Prancis khawatir akan serangan balasan dari militan yang bertempur di Suriah
PARIS (AFP) – Menteri Dalam Negeri Perancis mengungkapkan pada hari Kamis bahwa ratusan militan Islam yang tumbuh di dalam negeri telah mendaftar untuk berperang di Suriah dan memperingatkan bahwa mereka dapat menimbulkan ancaman keamanan ketika mereka kembali.
Lebih dari 300 warga negara atau penduduk Perancis saat ini sedang berperang dalam perang saudara di Suriah, berencana untuk berperang atau baru saja kembali dari perang tersebut, kata menteri, Manuel Valls, kepada radio France Inter.
Kebanyakan dari mereka adalah pemuda, sering kali memiliki riwayat kriminal, dan kemudian menjadi radikal, katanya.
“Fenomena ini membuat saya khawatir karena menimbulkan potensi bahaya ketika mereka kembali ke tanah kami,” kata Valls. “Kami harus sangat berhati-hati.”
Prancis, yang memiliki populasi Muslim terbesar di Eropa Barat, telah meningkatkan pemantauan terhadap kelompok radikal Islam sejak pria bersenjata yang terinspirasi al-Qaeda, Mohamed Merah, membunuh tujuh orang di dan sekitar kota Toulouse di barat daya tahun lalu.
Belakangan diketahui bahwa Merah pernah menghabiskan waktu di Pakistan dan Afghanistan dan intelijen Prancis mengetahui kontaknya dengan militan di kedua negara tersebut.

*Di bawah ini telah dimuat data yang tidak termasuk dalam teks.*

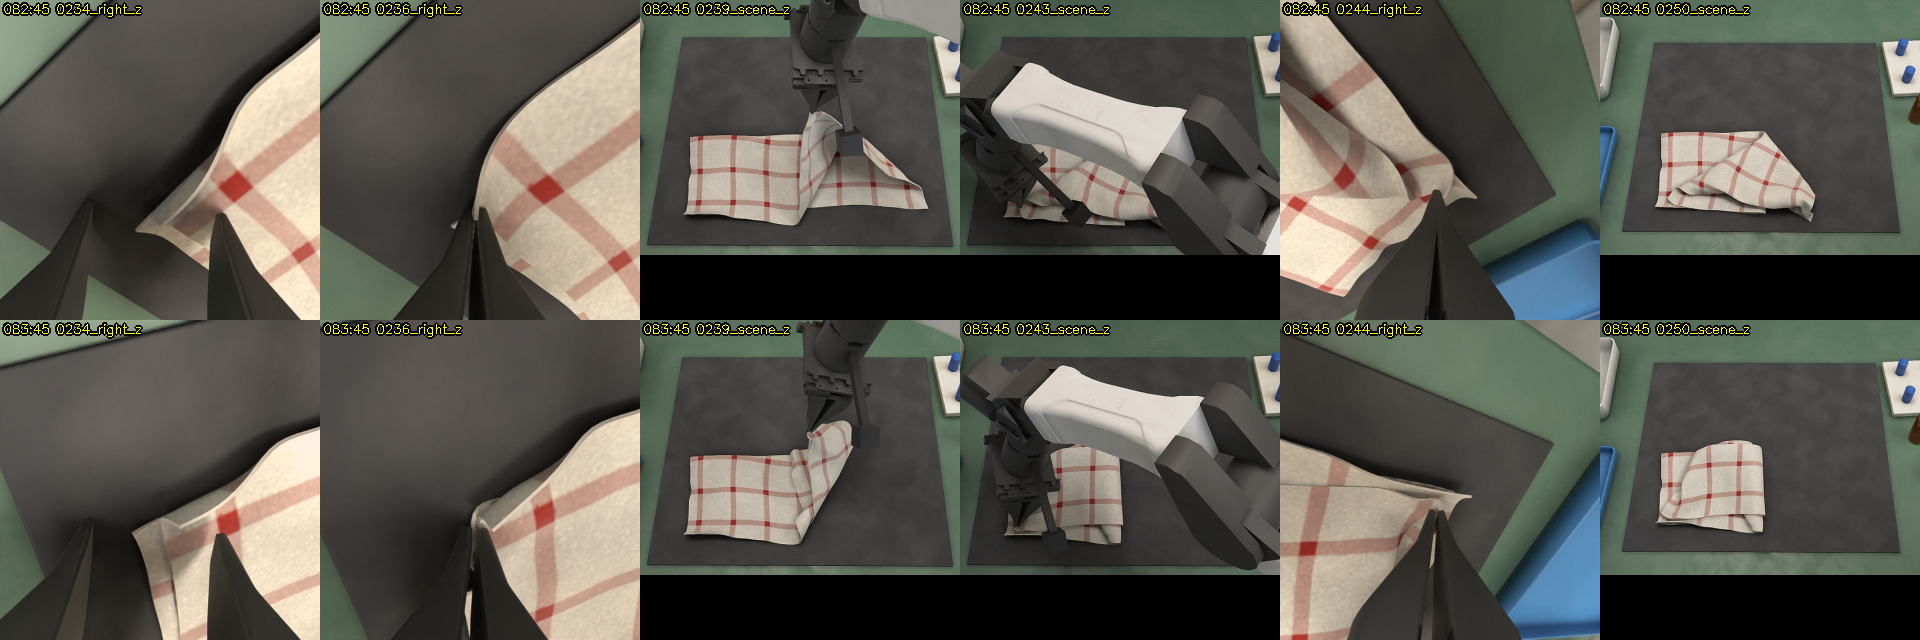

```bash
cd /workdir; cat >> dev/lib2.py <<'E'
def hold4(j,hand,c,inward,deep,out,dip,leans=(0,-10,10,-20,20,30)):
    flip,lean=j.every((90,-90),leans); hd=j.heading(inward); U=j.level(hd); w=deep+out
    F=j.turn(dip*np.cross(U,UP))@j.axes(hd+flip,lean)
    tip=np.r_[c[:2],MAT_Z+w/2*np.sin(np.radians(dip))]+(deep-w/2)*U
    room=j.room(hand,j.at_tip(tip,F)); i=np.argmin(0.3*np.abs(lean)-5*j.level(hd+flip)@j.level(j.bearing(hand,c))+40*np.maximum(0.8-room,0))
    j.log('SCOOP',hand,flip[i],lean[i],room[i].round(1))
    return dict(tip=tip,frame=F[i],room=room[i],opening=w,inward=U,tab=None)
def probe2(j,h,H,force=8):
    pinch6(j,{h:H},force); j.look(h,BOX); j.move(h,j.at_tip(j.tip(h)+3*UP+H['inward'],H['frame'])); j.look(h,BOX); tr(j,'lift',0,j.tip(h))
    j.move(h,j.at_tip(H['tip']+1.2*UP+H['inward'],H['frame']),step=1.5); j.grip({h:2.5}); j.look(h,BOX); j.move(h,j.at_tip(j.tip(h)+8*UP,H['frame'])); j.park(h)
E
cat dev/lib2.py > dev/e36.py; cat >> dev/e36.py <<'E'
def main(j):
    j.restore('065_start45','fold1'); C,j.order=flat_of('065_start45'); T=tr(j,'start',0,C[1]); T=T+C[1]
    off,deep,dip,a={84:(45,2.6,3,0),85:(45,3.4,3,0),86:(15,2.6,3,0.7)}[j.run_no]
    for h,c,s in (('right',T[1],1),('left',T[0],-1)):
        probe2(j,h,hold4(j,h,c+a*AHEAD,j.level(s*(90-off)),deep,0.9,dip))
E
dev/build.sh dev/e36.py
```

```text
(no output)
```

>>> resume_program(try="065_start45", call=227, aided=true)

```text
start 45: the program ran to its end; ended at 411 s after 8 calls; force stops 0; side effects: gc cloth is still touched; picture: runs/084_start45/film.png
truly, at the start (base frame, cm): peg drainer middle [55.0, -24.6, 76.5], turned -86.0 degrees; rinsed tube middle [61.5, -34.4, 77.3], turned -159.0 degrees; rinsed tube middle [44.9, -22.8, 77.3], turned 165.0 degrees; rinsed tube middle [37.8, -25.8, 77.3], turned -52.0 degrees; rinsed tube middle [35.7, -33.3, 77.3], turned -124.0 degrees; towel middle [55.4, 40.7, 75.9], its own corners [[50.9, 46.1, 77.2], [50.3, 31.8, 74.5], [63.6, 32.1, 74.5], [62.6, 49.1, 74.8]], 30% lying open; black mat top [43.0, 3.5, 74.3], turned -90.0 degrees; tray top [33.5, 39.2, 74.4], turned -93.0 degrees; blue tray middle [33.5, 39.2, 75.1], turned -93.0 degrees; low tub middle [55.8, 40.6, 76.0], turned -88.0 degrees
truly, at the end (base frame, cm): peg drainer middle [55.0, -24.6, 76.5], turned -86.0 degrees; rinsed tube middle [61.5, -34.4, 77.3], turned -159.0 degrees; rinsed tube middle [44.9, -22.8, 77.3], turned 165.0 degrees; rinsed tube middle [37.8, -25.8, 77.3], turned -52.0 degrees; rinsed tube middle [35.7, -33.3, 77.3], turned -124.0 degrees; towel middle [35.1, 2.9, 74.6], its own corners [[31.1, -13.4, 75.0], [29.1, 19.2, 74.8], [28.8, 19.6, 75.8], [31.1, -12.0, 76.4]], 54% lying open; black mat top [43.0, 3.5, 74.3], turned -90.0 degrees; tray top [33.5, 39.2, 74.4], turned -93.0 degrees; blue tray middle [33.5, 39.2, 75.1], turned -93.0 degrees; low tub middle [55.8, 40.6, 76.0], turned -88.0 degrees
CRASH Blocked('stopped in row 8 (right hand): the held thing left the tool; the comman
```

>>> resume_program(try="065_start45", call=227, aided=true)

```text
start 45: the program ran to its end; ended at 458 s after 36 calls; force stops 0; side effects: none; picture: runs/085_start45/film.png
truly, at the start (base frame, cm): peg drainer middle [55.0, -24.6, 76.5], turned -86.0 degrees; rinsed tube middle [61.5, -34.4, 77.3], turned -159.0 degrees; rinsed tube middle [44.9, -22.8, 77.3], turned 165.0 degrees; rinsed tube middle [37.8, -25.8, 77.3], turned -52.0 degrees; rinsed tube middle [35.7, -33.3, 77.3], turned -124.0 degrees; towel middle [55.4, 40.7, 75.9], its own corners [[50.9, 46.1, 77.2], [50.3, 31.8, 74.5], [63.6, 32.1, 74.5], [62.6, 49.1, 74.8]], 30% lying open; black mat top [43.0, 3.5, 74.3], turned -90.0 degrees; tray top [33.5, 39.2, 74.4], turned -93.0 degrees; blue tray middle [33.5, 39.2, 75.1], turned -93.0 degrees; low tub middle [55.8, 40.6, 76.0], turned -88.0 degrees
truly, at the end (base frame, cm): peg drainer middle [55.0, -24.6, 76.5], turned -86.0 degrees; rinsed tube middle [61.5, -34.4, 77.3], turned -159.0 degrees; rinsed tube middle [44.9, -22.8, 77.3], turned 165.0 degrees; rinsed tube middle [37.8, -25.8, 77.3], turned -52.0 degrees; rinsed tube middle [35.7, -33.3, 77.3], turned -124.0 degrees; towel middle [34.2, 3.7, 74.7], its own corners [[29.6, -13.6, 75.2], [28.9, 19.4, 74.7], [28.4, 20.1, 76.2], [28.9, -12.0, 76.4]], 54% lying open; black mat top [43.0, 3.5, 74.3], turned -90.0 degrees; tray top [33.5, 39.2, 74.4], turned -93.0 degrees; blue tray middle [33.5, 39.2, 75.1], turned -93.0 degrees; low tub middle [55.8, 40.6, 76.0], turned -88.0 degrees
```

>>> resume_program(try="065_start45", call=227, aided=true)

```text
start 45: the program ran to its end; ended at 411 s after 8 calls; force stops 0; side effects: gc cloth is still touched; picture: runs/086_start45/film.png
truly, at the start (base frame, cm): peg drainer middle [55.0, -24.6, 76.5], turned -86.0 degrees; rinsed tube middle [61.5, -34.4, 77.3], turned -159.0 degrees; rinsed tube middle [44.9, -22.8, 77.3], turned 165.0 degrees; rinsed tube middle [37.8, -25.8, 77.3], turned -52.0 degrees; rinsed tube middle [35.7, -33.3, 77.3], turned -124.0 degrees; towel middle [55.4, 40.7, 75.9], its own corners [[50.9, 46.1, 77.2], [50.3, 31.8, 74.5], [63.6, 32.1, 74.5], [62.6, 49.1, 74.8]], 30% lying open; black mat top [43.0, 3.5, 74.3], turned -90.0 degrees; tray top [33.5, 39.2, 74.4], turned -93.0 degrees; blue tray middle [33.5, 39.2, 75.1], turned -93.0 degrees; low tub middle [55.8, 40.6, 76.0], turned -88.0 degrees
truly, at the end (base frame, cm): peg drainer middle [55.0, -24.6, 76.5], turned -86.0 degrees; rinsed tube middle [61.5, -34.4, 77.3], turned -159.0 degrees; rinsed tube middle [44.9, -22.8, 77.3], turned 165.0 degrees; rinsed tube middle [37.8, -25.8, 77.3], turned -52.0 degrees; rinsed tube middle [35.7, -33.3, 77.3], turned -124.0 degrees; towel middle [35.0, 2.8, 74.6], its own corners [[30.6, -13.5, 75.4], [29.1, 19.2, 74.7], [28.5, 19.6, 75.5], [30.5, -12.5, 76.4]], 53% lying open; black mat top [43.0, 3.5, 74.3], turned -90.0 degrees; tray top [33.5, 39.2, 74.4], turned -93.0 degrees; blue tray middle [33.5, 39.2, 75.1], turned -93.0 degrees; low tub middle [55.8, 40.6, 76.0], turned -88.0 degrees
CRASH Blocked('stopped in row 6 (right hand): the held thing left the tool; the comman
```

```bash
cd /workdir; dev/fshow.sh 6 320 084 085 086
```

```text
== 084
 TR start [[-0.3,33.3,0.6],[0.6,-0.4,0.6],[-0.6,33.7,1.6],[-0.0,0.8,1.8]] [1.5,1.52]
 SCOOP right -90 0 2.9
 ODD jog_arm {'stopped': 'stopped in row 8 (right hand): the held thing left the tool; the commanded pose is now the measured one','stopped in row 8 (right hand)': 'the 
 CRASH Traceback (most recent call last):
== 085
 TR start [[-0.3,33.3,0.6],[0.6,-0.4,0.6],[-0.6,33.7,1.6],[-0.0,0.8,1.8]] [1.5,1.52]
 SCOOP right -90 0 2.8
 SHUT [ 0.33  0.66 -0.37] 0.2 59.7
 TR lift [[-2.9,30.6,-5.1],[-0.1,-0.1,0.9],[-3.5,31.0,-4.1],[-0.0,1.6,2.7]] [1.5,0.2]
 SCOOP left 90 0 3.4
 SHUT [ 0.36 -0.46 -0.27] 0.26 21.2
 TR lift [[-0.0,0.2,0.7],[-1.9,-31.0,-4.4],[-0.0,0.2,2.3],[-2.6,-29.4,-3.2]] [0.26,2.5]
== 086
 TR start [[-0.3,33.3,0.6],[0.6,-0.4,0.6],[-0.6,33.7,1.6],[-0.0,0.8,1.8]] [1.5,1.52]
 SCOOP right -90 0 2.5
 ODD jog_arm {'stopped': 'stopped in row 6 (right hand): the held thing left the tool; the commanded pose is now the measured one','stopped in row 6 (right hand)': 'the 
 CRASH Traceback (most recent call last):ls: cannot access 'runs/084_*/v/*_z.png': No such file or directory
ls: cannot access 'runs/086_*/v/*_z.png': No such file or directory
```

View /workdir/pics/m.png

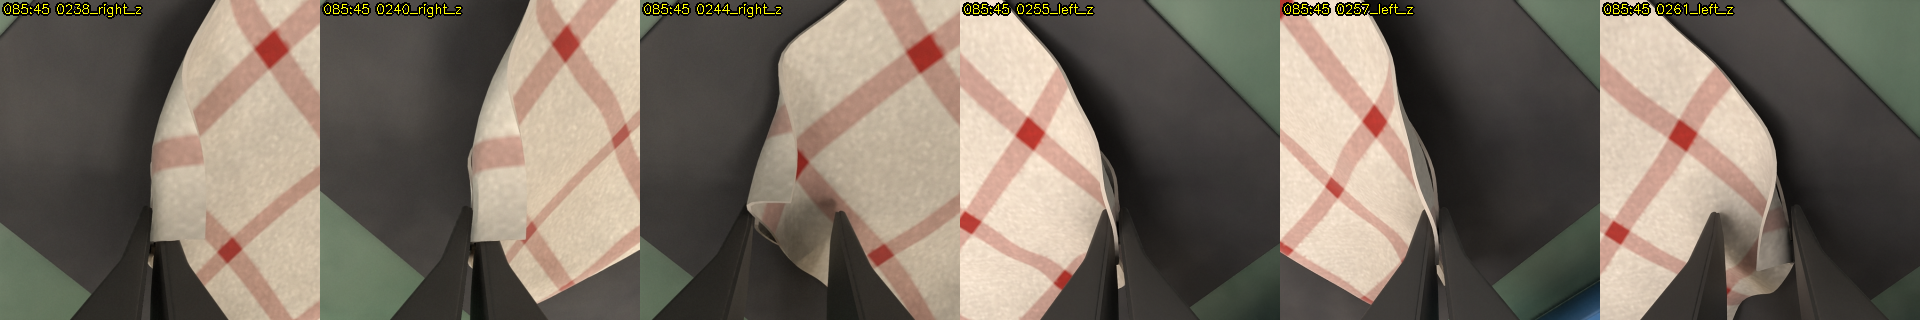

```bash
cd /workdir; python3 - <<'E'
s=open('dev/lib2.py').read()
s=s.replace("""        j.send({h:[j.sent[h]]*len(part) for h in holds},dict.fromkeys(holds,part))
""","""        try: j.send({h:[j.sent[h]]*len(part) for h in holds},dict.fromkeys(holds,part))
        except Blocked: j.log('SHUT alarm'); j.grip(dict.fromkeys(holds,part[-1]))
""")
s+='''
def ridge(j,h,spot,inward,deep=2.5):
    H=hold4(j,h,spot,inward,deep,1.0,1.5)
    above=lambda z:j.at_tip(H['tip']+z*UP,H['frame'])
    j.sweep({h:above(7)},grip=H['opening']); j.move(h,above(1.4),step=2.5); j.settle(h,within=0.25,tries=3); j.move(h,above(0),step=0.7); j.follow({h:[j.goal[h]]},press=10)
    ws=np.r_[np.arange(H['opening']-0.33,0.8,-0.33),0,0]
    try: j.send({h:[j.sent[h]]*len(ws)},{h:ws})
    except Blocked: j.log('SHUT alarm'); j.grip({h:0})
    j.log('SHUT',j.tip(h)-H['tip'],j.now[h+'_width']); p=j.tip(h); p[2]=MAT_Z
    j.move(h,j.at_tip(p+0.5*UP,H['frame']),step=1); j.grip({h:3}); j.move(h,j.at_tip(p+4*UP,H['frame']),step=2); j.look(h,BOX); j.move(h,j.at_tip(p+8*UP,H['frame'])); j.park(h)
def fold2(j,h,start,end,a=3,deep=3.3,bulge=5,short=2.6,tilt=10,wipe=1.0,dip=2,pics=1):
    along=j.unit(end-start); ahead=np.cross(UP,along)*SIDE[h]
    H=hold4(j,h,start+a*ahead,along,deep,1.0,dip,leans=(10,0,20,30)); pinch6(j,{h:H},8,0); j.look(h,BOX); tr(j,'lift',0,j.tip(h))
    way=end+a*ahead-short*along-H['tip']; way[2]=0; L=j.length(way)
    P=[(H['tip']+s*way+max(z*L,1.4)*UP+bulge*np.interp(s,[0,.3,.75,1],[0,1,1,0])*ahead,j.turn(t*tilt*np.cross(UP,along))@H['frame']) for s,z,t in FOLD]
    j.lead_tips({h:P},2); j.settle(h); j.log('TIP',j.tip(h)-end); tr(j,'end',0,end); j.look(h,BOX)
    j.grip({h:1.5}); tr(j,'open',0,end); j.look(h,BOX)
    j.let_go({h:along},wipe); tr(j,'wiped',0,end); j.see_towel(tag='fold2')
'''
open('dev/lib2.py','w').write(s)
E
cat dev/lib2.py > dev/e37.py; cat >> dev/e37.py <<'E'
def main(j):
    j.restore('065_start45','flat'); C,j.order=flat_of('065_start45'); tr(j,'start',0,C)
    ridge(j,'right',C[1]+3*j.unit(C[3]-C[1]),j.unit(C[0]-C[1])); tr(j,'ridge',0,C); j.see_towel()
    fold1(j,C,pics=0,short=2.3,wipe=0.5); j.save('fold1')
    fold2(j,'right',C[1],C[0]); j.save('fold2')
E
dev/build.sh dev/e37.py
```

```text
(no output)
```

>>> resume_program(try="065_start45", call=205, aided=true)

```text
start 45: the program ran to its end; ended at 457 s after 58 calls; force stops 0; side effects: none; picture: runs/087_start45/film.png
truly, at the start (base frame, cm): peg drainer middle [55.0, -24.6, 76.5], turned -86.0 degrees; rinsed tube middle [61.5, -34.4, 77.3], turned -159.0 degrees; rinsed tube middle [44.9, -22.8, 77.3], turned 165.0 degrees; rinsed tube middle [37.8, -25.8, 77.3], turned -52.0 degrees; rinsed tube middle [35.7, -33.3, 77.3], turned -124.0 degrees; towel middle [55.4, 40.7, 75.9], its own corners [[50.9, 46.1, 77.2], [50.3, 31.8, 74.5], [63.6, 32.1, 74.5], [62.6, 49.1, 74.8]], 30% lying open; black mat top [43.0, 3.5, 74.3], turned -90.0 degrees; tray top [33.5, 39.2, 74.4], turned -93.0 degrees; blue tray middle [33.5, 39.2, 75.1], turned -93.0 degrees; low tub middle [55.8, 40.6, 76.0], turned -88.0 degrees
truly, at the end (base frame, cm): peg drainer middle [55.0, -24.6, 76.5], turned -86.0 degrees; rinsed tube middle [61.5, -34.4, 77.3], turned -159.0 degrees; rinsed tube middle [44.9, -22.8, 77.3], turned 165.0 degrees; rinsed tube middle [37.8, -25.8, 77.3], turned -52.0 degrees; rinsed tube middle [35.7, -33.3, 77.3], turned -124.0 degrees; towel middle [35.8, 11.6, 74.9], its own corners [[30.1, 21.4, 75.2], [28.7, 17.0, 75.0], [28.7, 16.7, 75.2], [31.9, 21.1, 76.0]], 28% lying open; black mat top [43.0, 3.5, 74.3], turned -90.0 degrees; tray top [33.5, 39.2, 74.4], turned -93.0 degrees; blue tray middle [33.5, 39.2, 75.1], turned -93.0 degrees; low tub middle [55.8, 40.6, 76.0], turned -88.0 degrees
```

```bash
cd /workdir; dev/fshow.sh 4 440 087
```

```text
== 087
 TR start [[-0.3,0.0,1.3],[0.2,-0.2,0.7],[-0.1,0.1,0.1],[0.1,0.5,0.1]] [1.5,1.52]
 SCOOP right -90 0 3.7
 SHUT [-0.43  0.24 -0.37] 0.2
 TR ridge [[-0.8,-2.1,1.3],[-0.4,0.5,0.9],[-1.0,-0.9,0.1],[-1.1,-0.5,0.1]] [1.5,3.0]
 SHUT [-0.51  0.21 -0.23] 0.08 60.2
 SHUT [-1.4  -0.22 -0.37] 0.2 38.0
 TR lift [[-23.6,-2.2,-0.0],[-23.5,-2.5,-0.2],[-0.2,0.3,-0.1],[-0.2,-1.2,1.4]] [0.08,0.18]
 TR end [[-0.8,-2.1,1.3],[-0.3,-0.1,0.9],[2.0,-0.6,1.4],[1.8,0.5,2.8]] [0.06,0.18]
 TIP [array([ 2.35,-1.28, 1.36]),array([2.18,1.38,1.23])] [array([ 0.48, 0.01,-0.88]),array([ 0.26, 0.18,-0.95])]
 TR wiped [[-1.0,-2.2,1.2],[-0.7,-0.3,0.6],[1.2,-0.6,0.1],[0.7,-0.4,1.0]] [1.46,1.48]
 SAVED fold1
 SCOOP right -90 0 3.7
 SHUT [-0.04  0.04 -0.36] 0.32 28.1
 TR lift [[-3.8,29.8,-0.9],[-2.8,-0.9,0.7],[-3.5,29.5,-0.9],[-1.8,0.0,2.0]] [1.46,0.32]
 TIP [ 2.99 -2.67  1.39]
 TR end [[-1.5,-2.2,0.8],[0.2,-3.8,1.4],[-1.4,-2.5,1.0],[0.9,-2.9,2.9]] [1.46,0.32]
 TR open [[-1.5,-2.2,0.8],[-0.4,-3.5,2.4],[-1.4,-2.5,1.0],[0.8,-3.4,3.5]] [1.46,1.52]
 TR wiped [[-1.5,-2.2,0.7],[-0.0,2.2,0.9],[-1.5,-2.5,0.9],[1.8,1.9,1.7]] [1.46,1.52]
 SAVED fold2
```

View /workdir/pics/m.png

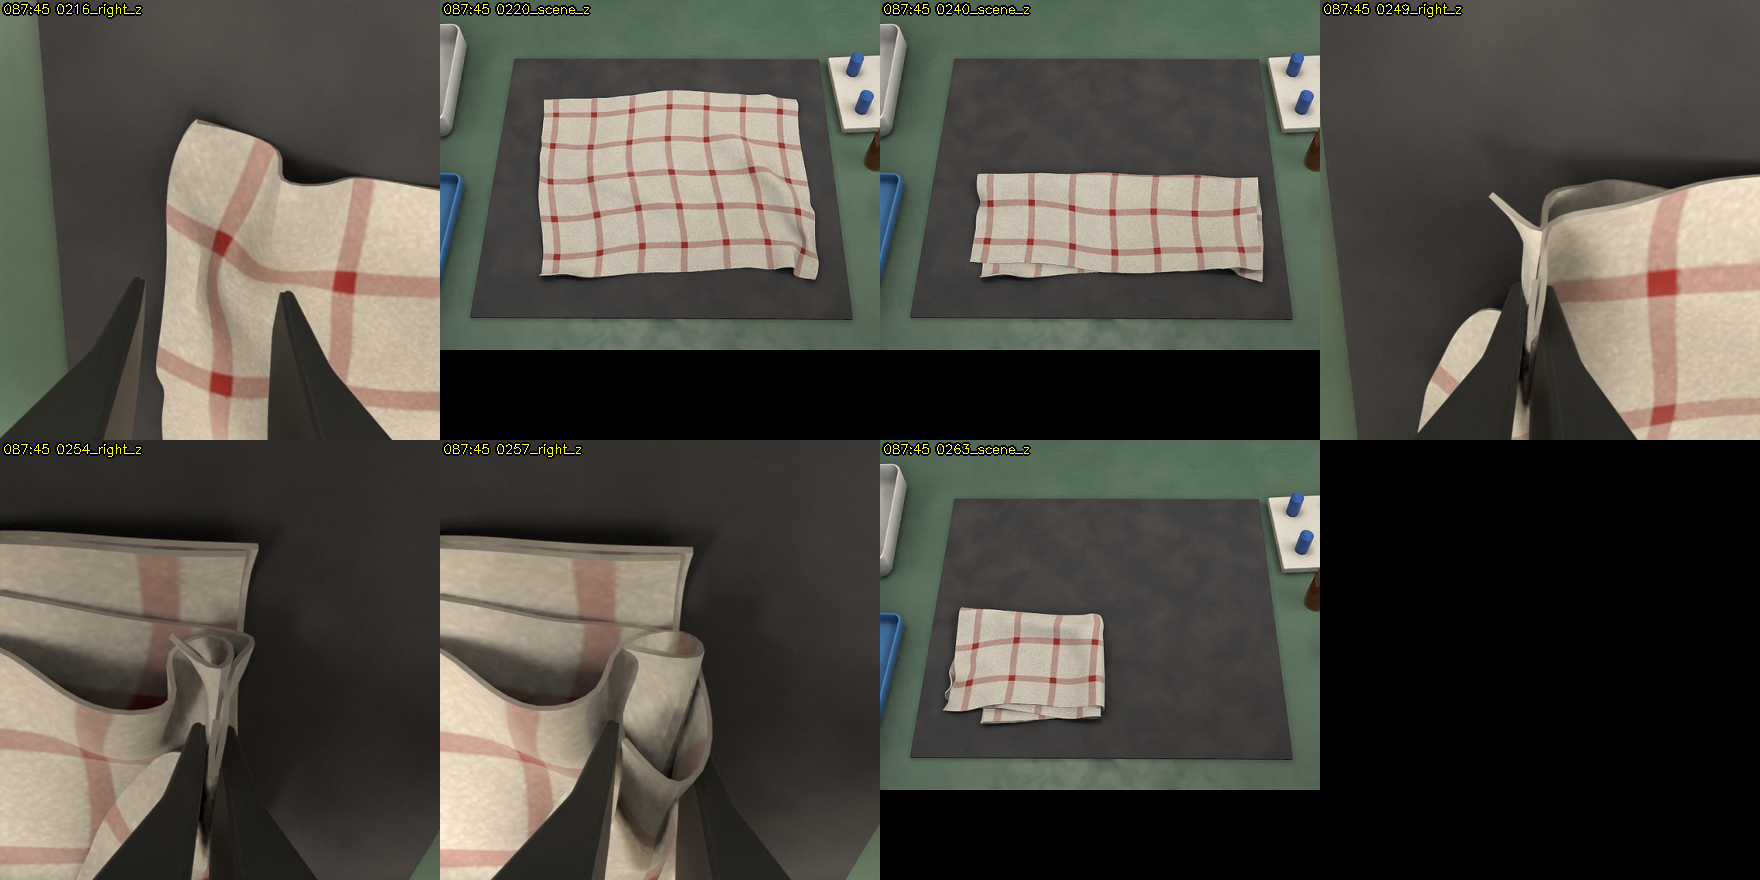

Para pejabat intelijen menangkap webmaster Perancis dari sebuah situs jihad pada hari Selasa atas tuduhan “memprovokasi” terorisme, kata jaksa Paris, menambahkan bahwa pria berusia 26 tahun yang masuk Islam itu juga berperan dalam menerjemahkan majalah-majalah yang diterbitkan oleh kelompok militan Al-Qaeda. di Semenanjung Arab.
Menurut konsultan pertahanan Inggris IHS Jane’s, terdapat hingga 10.000 jihadis dari seluruh dunia yang saat ini berperang di Suriah untuk mendukung pemberontak yang berusaha menggulingkan Presiden Bashar al-Assad, yang rezimnya ingin menggantikan mereka dengan negara Islam.
Para ahli kontraterorisme khawatir serangan senjata kimia di dekat Damaskus pada tanggal 21 Agustus dapat menginspirasi lebih banyak kelompok radikal untuk melancarkan jihad, atau perang suci, di Suriah, sehingga menambah jumlah generasi baru militan yang mampu menimbulkan kekacauan ketika mereka kembali ke rumah. negara.
“Jika mereka tidak mampu mendirikan negara Islam di Suriah, mereka akan kembali dengan kecewa,” kata Marc Trevidic, hakim anti-terorisme terkemuka di Perancis, awal pekan ini.
Setidaknya satu warga negara Prancis tewas dalam pertempuran di Suriah – seorang warga kulit putih berusia 22 tahun yang masuk Islam dari Toulouse yang diidentifikasi hanya sebagai Jean-Daniel, tewas dalam bentrokan dengan pasukan pemerintah pada bulan Agustus.
Valls sebelumnya telah memperingatkan bahwa ada “beberapa lusin, mungkin beberapa ratus, calon Merah di negara kita” dan menggambarkan kehadiran mereka sebagai bom waktu.
Pada bulan Oktober 2012, polisi menembak mati tersangka pemimpin sel Islam yang diduga melakukan serangan granat di sebuah toko kelontong Yahudi di pinggiran kota Paris pada bulan sebelumnya.
Seorang jaksa telah mencap kelompok ekstremis Islam yang tumbuh di dalam negeri sebagai ancaman teror terbesar yang dihadapi negara tersebut sejak GIA yang berbasis di Aljazair melakukan serangkaian pemboman mematikan pada tahun 1990an.
Kelompok-kelompok Islam mengancam akan melakukan serangan di Perancis dan juga terhadap sasaran-sasaran Perancis setelah Paris melakukan intervensi di Mali awal tahun ini sebagai tanggapan terhadap kemajuan yang dibuat oleh kelompok-kelompok Islam yang mengambil kendali di bagian utara negara tersebut.
Mengutip laporan intelijen, Valls mengatakan ada lebih dari 130 warga atau penduduk Prancis yang saat ini berperang di Suriah, sekitar 50 orang telah kembali ke rumah, sekitar 40 orang berada di daerah transit, dan sekitar 100 orang kemungkinan akan melakukan perjalanan ke Suriah.